第49話「検査当日――見抜かれた“魔法の補助線”」
午前9時。現場にスーツ姿の検査官が到着した。
設計事務所から派遣された構造設計の担当者と、第三者機関の検査員。
匠たちは図面ファイルを抱え、事務所前で出迎える。
「本日はよろしくお願いします」
「お願いします。では早速、2階から確認させてください」
検査が始まると、現場は一気に空気が張り詰めた。
仕上げ直前のフロアを、細かく見て回る設計者の目は鋭い。
梁成、柱位置、スリーブの通り芯。
図面と実測の照合は順調だった。
事前に寸法誤差を記録し、根拠も準備していた匠たちの対応は的確だった。
「なるほど、こちらの柱、若干東寄りですが、これは現場判断で?」
「はい。既設構造とのクリアランスを取るために、事前に設計へ承認申請を出しています。
こちらが承認書と修正図面になります」
「対応が丁寧ですね。確認済みです」
階段室の確認に入った時だった。
「この蹴上寸法、1段だけ変わってますが……」
「打設時の温度変化による型枠の沈みが影響しています。
こちら、打設当日の記録と、補修前後の写真です」
「うん、問題ないです。
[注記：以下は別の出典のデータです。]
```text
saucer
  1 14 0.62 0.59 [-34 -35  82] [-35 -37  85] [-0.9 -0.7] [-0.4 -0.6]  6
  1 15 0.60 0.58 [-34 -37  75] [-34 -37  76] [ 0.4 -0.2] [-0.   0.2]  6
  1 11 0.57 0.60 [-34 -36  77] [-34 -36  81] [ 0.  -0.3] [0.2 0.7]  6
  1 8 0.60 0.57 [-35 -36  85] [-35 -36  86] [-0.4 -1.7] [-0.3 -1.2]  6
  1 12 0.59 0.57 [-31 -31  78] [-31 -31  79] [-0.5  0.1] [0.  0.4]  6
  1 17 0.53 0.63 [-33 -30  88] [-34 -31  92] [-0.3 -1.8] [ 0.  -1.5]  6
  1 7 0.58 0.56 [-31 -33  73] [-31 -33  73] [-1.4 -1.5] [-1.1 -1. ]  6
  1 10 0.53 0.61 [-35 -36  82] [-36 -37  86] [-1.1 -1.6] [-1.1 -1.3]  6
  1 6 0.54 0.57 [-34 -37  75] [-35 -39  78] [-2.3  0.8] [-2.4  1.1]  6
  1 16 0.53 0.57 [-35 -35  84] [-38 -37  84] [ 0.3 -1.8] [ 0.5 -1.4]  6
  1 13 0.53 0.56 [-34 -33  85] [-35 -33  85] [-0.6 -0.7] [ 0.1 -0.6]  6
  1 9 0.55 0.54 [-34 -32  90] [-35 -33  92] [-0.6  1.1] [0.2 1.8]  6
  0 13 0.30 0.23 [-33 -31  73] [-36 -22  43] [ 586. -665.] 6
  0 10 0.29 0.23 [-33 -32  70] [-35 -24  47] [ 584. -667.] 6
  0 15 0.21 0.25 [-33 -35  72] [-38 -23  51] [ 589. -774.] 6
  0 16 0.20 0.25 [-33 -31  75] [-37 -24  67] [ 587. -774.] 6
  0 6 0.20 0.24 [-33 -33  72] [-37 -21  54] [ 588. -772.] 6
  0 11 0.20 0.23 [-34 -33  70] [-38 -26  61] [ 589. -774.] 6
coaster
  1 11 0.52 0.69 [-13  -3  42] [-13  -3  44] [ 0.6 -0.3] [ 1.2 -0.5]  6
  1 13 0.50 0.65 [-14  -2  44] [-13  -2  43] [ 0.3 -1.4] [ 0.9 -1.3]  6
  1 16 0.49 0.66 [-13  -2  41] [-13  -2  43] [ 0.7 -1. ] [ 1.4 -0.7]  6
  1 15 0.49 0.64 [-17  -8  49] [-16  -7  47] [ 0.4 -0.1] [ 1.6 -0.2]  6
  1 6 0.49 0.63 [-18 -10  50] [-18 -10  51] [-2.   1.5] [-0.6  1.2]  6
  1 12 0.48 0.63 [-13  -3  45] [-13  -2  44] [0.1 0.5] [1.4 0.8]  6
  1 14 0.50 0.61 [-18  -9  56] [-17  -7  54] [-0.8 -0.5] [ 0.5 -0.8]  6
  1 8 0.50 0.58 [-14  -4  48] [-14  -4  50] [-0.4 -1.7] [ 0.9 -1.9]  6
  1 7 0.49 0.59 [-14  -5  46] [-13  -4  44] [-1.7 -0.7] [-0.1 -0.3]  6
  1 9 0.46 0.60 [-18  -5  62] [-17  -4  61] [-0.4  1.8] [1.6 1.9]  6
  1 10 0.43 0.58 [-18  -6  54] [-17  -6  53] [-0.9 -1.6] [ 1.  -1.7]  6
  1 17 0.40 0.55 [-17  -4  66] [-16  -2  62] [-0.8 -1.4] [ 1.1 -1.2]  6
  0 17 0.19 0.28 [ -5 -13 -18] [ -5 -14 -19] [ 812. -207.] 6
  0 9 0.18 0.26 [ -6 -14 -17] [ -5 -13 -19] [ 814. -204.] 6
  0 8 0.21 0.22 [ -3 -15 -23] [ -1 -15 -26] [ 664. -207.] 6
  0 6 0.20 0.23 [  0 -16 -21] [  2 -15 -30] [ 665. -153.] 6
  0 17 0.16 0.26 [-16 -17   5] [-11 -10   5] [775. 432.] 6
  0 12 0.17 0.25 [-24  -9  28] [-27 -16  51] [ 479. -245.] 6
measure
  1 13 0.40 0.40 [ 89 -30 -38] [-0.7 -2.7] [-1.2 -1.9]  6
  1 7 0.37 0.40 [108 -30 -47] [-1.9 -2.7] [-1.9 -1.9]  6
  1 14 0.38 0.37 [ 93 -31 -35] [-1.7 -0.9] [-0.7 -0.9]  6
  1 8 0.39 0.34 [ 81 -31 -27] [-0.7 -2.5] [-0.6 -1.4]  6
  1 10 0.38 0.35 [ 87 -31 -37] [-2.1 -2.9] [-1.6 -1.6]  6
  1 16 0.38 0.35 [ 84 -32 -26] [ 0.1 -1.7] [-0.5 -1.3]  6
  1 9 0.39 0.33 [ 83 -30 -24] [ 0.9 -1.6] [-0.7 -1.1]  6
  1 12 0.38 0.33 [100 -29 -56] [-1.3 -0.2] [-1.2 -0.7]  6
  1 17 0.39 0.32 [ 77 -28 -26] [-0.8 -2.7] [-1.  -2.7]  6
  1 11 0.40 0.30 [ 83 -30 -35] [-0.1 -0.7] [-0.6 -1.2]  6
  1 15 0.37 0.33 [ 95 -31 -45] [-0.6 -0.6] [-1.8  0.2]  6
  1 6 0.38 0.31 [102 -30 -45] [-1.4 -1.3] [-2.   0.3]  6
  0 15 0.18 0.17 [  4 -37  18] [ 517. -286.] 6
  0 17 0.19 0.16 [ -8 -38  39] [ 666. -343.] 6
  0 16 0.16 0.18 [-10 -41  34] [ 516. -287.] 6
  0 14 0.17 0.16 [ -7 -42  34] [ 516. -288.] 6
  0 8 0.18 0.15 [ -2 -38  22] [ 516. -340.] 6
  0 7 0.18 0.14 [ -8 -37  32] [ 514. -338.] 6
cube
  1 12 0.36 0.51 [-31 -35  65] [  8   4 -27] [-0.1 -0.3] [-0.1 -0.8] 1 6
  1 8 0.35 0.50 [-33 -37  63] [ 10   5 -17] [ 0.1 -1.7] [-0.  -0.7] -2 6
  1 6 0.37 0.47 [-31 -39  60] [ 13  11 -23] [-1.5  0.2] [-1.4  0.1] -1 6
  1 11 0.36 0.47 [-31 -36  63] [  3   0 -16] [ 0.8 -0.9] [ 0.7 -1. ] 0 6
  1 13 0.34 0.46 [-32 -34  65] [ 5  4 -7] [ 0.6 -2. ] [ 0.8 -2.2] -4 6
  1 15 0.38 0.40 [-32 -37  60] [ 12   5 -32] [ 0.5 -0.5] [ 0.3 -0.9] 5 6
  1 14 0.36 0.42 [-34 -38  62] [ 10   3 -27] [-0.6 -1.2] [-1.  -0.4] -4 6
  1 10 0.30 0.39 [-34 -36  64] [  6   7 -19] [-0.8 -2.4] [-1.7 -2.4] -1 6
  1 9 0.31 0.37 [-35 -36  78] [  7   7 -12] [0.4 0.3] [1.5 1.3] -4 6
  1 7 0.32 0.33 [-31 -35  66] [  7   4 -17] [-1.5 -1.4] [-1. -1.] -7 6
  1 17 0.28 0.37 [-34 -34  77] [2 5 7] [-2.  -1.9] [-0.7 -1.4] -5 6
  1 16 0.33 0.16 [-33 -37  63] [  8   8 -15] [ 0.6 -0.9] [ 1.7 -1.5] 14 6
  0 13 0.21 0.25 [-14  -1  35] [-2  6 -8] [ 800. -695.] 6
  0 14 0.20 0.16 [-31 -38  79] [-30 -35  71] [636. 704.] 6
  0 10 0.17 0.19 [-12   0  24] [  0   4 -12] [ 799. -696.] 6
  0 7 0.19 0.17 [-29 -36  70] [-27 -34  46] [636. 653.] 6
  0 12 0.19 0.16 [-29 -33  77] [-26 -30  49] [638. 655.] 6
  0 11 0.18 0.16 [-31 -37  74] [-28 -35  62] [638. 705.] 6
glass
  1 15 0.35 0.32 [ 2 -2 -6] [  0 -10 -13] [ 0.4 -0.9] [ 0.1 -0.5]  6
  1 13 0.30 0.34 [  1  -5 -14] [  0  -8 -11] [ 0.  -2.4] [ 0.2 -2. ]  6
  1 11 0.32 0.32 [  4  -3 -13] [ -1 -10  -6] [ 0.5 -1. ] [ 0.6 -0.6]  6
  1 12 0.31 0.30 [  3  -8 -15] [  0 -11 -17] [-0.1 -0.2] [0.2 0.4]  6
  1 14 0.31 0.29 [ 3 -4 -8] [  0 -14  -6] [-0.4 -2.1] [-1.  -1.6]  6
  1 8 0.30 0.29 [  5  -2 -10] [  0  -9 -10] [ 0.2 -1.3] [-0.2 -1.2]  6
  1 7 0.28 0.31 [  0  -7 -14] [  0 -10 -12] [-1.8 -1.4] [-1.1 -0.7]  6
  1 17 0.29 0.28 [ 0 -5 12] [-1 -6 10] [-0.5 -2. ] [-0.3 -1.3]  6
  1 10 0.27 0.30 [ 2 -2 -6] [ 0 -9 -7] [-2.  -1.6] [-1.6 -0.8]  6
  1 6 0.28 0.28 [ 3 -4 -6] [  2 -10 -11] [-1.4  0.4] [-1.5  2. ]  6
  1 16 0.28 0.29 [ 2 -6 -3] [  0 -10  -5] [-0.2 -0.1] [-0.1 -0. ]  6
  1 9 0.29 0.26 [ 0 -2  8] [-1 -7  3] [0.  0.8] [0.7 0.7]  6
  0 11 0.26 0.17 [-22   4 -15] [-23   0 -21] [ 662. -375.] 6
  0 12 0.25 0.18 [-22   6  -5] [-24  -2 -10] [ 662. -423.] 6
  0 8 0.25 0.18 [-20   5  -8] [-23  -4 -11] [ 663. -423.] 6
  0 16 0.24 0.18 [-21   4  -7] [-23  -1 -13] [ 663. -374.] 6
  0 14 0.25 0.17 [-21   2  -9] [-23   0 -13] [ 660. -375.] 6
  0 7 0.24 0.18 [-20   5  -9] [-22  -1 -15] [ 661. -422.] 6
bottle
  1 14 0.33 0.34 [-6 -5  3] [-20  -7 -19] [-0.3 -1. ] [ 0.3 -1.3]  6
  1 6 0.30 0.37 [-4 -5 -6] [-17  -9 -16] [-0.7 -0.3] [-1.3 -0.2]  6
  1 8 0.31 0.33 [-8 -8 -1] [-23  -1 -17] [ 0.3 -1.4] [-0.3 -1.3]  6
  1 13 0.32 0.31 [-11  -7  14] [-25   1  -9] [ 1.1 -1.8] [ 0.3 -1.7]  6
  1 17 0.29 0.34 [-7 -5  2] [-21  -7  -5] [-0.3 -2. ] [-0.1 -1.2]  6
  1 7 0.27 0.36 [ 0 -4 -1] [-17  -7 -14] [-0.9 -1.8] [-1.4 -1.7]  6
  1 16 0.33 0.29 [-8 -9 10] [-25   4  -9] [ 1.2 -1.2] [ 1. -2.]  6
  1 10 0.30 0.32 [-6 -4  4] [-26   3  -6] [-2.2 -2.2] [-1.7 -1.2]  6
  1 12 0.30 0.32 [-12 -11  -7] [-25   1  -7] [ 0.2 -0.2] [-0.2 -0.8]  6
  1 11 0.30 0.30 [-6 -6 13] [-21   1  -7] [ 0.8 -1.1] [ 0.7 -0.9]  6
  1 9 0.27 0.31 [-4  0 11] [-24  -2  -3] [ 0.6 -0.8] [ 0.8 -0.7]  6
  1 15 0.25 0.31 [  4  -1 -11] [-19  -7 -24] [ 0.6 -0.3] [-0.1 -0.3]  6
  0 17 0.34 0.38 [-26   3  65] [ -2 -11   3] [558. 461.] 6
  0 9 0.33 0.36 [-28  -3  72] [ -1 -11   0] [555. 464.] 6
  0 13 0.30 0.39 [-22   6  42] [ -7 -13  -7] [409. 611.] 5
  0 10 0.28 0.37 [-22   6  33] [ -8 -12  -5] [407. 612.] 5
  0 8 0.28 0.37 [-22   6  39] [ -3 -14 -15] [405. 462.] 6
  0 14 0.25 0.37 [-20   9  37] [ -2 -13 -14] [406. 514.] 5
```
記録も十分」
検査は順調に進んだ。
しかし、その中でひとりの検査員が、ふと壁の一点を見つめた。
「この補助線……何で描いたんですか?」
「……補助線?」
高槻が小さく息を呑んだ。
そこには、通常の墨出しよりも極端に細く、真っ直ぐな線がうっすらと壁面に刻まれていた。
レーザー墨出し機でもここまで細くは引けない。
しかも、構造図における通り芯と、完璧に一致していた。
匠は一瞬ためらい、
「現場用の極細シャープで出した記録線かと……」
とごまかしたが、検査員はそのまま微笑みながら図面をめくった。
「不思議ですね。こんな線、現場でどうやって引いたんだろうって思って。
でも、記録と照合もバッチリなんで……問題ありませんよ」
そのまま何事もなかったように、検査は続いた。
昼過ぎ。全工程が終了し、結果が伝えられた。
「問題なし。非常に丁寧な施工で、記録の精度も高い。
これまでで一番整っていた現場かもしれません」
匠と高槻は深く頭を下げた。
事務所に戻ったあと、匠はスマホに小声で話しかける。
「……なあ、あの補助線。俺が“通り芯を魔法で視認して引いた”やつだよな」
《はい。光属性魔法の応用、“視認領域のトレース”を使い、図面とのズレを検知しながら線を引いたものです》
「……バレそうだったな」
《でも、誰も証明はできません。匠様の“施工精度”が高いという評価になるだけです》
「悪いことしてるつもりはないけどな……」
「なんかバフかけて図面の中に入ってたでしょ」
隣から高槻がボソッと言った。
「お前、全部見てたのか」
「いえ。なんとなく、です。
でも、あの線の通りに施工できる人間がいたら、それはそれで“才能”ですよね」
魔法で引かれた補助線は、検査員の目にも“完璧な仕事”として映った。
見えない力はあくまで支えであり、評価されるのはあくまで“現場の完成度”。
それが、神原匠の“現場監督としての矜持”だった。